La decisión significa que Japón restaurará los controles fronterizos que había levantado este mes para los visitantes de negocios a corto plazo, estudiantes extranjeros y trabajadores.

Kishida llamó a las personas a seguir usando mascarillas y otras medidas básicas antivirus hasta que se conozcan más detalles de la variante ómicron.

Muchos países han dado pasos para fortalecer sus controles fronterizos, pese a que científicos advirtieron que aún no está claro si es más alarmante que otras versiones del virus SARS-CoV-2.

Países Bajos confirmó el domingo 13 casos de la nueva variante, mientras Canadá y Australia encontraron dos, los países más recientes en detectarla en viajeros que llegan desde el sur de África.
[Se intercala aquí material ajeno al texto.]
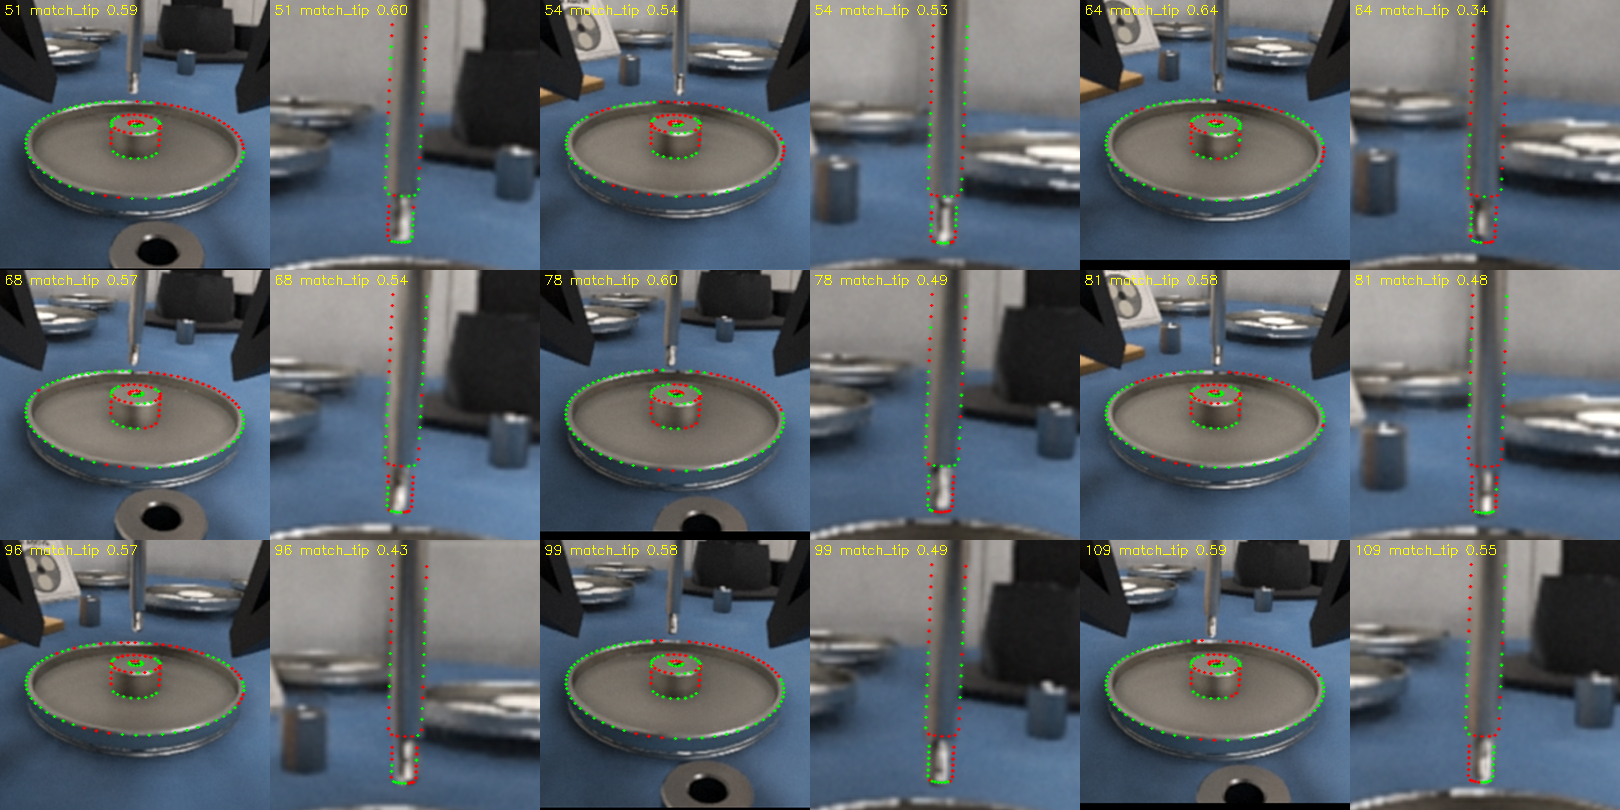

Naciones de todo el mundo están imponiendo restricciones para frenar la propagación de la variante: Israel decidió el domingo prohibir la entrada a ciudadanos extranjeros, la medida más radical hasta ahora, y Marruecos suspendió dos semanas todos los arribos aéreos.

Ya han surgido casos confirmados o sospechosos de la nueva variante en varios países europeos, en Israel y en Hong Kong, pocos días después de que fuera identificada por investigadores en Sudáfrica. El enfoque de “actuar primero, preguntar después” reflejó una alarma creciente sobre la aparición de una variante potencialmente más contagiosa casi dos años después del estallido de la pandemia de COVID-19 que ha matado a más de 5 millones de personas, trastornado vidas y economías en todo el mundo.